Secretary of State for Finance of the Democratic Republic of the Congo
- In office 2 August 1961 – 10 July 1964
- President: Joseph Kasa-Vubu
- Prime Minister: Cyrille Adoula

Personal details
- Born: François Kupa Madugala 30 July 1982 (age 43) Tago, Haut-Uélé, Democratic Republic of the Congo
- Died: 2002
- Citizenship: Congolese

= François Kupa =

Congolese politician and businessman (1930–2002)

François Kupa Madugala (30 July 1930 – 2002) was a Congolese politician, administrator, and businessman who played a role in the early political history of the Democratic Republic of the Congo in the years following independence. He was Secretary of State for Finance in the government of Cyrille Adoula from 1961 to 1964 and later held several provincial leadership positions, including Governor of Uélé and Governor of Bandundu. Kupa is also associated with the origin of the journalistic term coupage, used in the Congolese media to describe payments given to journalists by event organizers.

== Early life, education, and political career ==
François Kupa Madugala was born on 30 July 1930 in Tago, a locality located in what is now Haut-Uélé province in the northeastern part of the Democratic Republic of the Congo. He initially pursued religious education and spent part of his early life in a seminary, before leaving ecclesiastical training to enter public service and politics.

He became a public figure during the early years of Congolese independence. In 1960, Kupa participated in the Belgo-Congolese Round Table Conference as a representative of the customary authorities of Orientale Province, which brought together Congolese leaders and Belgian officials to negotiate the country's transition to independence.

After independence, he joined the national government under Prime Minister Cyrille Adoula. Between 2 August 1961 and 10 July 1964, he was Secretary of State for Finance, a position in which he helped oversee the management of public finances during a period that was characterized by political unrest and internal conflicts. During his tenure, he issued a ministerial decree on 7 December 1962 ordering the reimbursement of salary advances that had been granted to magistrates and civil servants by the special commissioner of Équateur Province, ruling that the payments had been made illegally and ordering their repayment. After leaving the national office, Kupa continued his administrative career at the provincial level. He was the Governor of Uélé from 6 July 1965 to 20 December 1966, and later as Governor of Bandundu from 30 August 1967 to 9 August 1968.

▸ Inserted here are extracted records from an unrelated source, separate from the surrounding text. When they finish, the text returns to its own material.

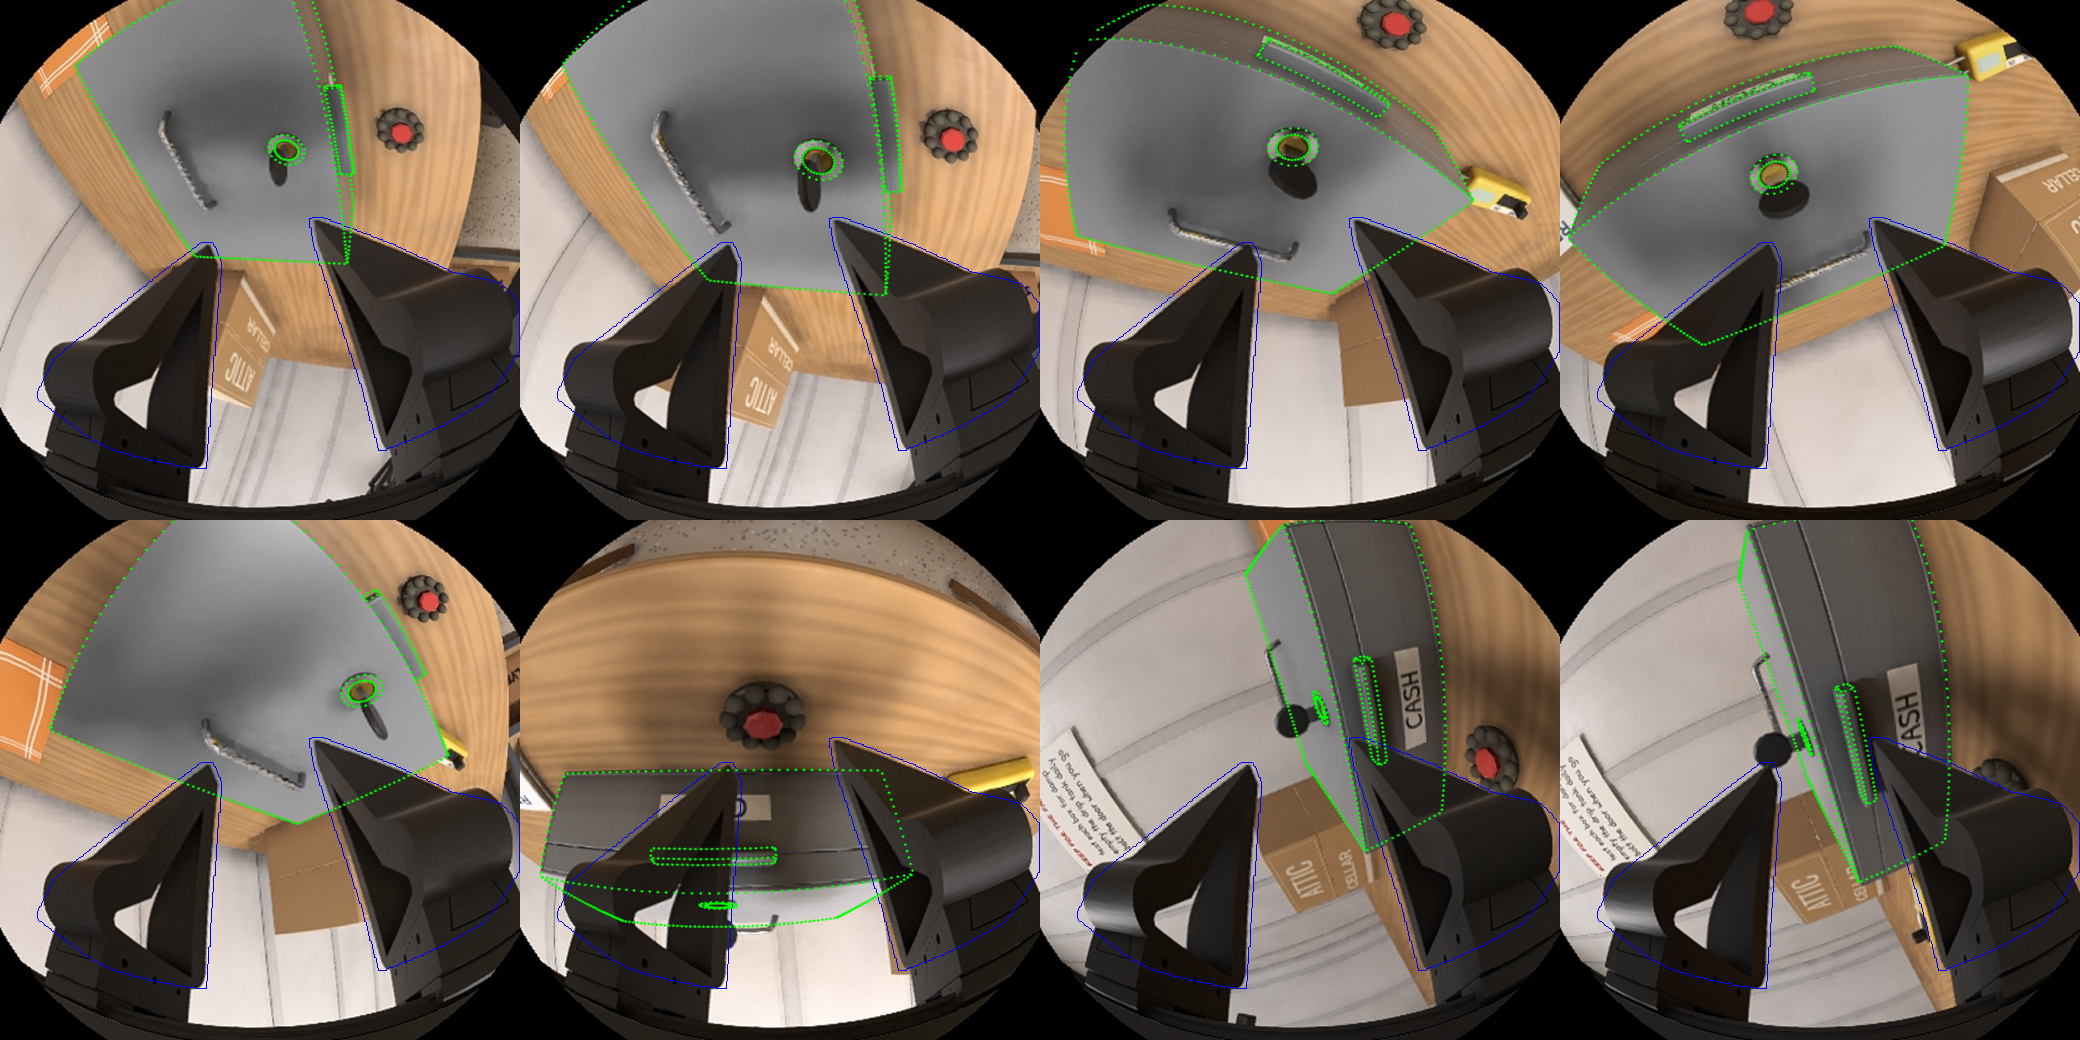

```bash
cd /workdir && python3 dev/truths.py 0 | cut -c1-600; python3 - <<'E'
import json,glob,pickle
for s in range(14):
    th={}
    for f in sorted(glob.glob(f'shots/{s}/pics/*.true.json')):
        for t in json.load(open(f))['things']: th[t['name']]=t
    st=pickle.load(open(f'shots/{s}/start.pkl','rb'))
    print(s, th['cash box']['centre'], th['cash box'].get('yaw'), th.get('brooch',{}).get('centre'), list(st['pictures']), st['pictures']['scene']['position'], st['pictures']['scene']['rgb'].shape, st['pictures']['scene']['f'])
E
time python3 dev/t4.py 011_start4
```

== Association with the term "coupage" ==

François Kupa's name is associated with the origin of the term coupage, a colloquial expression used in Congolese journalism to describe payments or rewards given to journalists by event organizers whose activities they cover, which is also a practice often criticized as a form of corruption because it may compromise the neutrality of reporting. According to journalistic accounts, the term emerged in 1964 when Kupa, then Secretary of State for Finance, reportedly gave a significant sum of money to journalists after granting them an interview. The journalists were so surprised by the amount that they returned to their newsroom without their recording equipment, which they had left behind in his office. Their colleagues joked that Kupa had "cut" them (les avait coupés), which gave rise to the expression "kupage". Over time, the spelling evolved into coupage, a term that later became part of Congolese journalistic vocabulary. The practice has since influenced the handling of information in the media sector and has been cited as a factor weakening the independence of the press. According to Patrick Félix Abely, the phenomenon eventually spread across the national media and gave rise to various local expressions in different cities. In Lubumbashi, the practice is sometimes referred to as Kawama, a reference to a village about 12 kilometers from the city where a journalist, Jean-Pierre Senga Lukavu, used to collect sacks of charcoal that he sold to make ends meet. In Mbuji-Mayi, it is called Mulangi wa mala, meaning "a bottle of beer". In Bukavu, expressions such as transport, mot de la fin, and sauvetage are used, while in Goma similar practices are referred to as cachet, sombe ya batoto, makayabo, or maziwa. Similar terminology also exists elsewhere in Africa, as in Madagascar, journalists use the phrase "give me your slap", while in Gabon the term gombo is commonly used, and in Rwanda the expression free lunch, literally referring to someone who "eats everywhere", describes a journalist who accepts such payments.

== Business career ==
Kupa invested in real estate and founded a company known as APUK, through which he reportedly created employment opportunities and developed agricultural and commercial activities.

== Death and legacy ==
Kupa died in 2002. After his death, disputes reportedly materialized over the ownership of portions of his estate, particularly his real-estate holdings. Some reports mention attempts by various people to claim or contest control of his assets.

Kupa is regarded as one of the most influential historical figures of Haut-Uélé. The Kupa commune in the city of Isiro was named after him.